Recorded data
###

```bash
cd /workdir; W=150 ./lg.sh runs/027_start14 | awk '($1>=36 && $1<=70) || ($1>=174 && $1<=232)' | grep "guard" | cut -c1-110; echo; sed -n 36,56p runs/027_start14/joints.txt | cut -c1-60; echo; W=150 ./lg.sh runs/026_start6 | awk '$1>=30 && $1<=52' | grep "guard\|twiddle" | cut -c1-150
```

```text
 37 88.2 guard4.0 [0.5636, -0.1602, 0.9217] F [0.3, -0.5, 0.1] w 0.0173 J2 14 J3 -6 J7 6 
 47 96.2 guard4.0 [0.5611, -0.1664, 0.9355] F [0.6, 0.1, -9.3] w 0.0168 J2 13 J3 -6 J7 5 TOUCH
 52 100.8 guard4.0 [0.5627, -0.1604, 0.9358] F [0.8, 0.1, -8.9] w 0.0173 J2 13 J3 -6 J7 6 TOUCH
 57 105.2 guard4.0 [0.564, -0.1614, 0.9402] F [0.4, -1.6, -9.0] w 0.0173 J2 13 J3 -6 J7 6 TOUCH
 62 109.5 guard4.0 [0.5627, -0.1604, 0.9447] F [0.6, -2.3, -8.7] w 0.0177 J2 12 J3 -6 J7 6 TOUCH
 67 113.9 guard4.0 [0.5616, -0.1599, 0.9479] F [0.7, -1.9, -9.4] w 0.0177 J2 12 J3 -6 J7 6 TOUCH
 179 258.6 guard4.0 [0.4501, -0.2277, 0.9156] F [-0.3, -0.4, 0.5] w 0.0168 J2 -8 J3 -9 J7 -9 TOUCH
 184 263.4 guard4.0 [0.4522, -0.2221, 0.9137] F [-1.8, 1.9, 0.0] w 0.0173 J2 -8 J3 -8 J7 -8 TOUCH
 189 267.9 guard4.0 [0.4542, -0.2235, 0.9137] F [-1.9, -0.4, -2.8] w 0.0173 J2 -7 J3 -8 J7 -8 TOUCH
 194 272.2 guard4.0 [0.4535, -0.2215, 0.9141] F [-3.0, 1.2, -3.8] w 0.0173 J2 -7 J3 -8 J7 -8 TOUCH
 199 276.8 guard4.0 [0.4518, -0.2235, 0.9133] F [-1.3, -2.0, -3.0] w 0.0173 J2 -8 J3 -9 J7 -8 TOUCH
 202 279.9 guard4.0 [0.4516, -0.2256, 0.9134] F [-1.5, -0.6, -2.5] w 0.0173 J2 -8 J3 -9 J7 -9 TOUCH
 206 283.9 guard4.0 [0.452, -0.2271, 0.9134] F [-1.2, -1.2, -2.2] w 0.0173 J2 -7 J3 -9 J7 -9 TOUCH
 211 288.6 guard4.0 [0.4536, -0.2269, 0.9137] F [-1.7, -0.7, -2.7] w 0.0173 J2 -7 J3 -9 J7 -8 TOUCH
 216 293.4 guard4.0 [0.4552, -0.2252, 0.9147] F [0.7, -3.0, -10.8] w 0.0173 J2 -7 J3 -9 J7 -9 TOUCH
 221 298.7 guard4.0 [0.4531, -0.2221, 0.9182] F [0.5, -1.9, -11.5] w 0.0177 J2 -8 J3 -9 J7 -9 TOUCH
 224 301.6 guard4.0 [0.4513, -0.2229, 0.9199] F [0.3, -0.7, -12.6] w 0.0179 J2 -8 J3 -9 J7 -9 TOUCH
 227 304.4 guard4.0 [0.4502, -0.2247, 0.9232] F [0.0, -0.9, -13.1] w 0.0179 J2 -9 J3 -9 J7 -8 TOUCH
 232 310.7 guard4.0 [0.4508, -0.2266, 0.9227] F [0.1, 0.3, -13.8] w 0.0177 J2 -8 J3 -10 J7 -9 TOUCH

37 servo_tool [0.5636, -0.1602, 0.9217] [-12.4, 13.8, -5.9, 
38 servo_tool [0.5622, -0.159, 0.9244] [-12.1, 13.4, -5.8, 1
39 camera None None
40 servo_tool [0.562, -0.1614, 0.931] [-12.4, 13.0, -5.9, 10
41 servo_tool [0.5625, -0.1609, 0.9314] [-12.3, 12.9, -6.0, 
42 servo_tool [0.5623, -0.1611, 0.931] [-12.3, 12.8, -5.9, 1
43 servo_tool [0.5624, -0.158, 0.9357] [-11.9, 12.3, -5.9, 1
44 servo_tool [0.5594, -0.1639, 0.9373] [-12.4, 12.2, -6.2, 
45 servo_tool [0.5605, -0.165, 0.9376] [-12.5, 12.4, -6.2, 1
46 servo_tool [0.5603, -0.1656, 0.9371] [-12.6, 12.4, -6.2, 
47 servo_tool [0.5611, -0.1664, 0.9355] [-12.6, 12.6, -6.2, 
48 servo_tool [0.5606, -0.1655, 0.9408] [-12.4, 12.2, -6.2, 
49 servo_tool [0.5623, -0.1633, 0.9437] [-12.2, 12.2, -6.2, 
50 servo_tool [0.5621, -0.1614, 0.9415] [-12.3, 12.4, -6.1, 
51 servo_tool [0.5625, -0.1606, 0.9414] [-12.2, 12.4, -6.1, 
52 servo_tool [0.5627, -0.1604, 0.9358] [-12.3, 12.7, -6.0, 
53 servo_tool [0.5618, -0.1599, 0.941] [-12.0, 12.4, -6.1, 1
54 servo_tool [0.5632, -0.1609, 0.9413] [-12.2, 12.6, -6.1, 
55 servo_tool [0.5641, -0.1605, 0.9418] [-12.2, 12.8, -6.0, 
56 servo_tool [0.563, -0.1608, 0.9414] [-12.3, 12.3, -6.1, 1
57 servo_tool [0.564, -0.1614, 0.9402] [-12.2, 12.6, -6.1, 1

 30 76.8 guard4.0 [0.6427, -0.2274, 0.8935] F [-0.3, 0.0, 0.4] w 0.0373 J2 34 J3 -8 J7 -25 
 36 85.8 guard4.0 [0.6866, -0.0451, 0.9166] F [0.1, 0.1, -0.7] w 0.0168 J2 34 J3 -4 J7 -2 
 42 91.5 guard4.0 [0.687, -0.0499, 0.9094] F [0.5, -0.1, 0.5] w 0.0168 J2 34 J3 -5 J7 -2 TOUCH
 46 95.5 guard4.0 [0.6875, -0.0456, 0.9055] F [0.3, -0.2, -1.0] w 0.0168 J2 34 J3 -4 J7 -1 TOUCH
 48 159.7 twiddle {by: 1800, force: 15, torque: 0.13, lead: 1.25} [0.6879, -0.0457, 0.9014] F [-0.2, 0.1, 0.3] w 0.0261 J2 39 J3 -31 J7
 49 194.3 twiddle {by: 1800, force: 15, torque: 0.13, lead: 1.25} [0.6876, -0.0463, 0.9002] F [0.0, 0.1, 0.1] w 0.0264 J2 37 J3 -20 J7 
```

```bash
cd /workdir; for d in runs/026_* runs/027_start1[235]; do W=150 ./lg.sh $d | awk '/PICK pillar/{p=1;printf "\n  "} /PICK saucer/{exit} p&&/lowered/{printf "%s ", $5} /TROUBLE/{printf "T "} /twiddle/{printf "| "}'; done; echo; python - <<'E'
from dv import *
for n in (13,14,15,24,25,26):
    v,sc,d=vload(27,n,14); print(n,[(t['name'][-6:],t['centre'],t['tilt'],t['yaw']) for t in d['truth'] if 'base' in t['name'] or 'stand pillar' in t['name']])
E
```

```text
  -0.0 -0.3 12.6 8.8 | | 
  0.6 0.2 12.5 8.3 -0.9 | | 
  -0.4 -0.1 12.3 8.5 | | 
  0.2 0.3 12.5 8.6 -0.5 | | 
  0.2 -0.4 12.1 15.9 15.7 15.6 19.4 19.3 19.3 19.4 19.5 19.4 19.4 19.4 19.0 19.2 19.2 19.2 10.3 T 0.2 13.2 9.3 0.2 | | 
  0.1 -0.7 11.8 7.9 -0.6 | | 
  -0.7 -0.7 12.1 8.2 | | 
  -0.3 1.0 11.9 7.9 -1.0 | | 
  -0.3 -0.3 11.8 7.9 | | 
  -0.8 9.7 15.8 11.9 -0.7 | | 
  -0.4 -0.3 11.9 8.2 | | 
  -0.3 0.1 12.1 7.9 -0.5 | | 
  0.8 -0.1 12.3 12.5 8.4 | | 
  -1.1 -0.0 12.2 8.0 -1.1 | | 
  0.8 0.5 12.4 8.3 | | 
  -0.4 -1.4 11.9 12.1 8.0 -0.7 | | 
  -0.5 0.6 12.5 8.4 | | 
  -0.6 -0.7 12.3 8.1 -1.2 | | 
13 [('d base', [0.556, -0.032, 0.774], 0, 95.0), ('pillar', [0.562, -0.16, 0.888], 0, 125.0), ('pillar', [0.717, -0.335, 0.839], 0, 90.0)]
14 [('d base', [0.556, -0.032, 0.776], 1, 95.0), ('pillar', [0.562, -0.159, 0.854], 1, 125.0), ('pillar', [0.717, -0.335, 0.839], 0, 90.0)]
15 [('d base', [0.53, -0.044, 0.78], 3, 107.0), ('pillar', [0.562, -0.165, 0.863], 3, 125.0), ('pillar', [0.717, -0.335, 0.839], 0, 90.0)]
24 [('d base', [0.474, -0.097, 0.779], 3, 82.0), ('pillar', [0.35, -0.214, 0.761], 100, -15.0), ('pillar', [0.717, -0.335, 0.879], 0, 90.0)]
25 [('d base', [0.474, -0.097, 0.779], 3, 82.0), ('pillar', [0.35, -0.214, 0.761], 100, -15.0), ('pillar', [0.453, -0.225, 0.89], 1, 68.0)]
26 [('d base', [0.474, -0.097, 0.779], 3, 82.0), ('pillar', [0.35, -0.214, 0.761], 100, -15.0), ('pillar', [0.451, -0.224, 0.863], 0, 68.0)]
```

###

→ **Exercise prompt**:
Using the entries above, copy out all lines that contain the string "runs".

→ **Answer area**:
cd /workdir; W=150 ./lg.sh runs/027_start14 | awk '($1>=36 && $1<=70) || ($1>=174 && $1<=232)' | grep "guard" | cut -c1-110; echo; sed -n 36,56p runs/027_start14/joints.txt | cut -c1-60; echo; W=150 ./lg.sh runs/026_start6 | awk '$1>=30 && $1<=52' | grep "guard\|twiddle" | cut -c1-150
cd /workdir; for d in runs/026_* runs/027_start1[235]; do W=150 ./lg.sh $d | awk '/PICK pillar/{p=1;printf "\n  "} /PICK saucer/{exit} p&&/lowered/{printf "%s ", $5} /TROUBLE/{printf "T "} /twiddle/{printf "| "}'; done; echo; python - <<'E'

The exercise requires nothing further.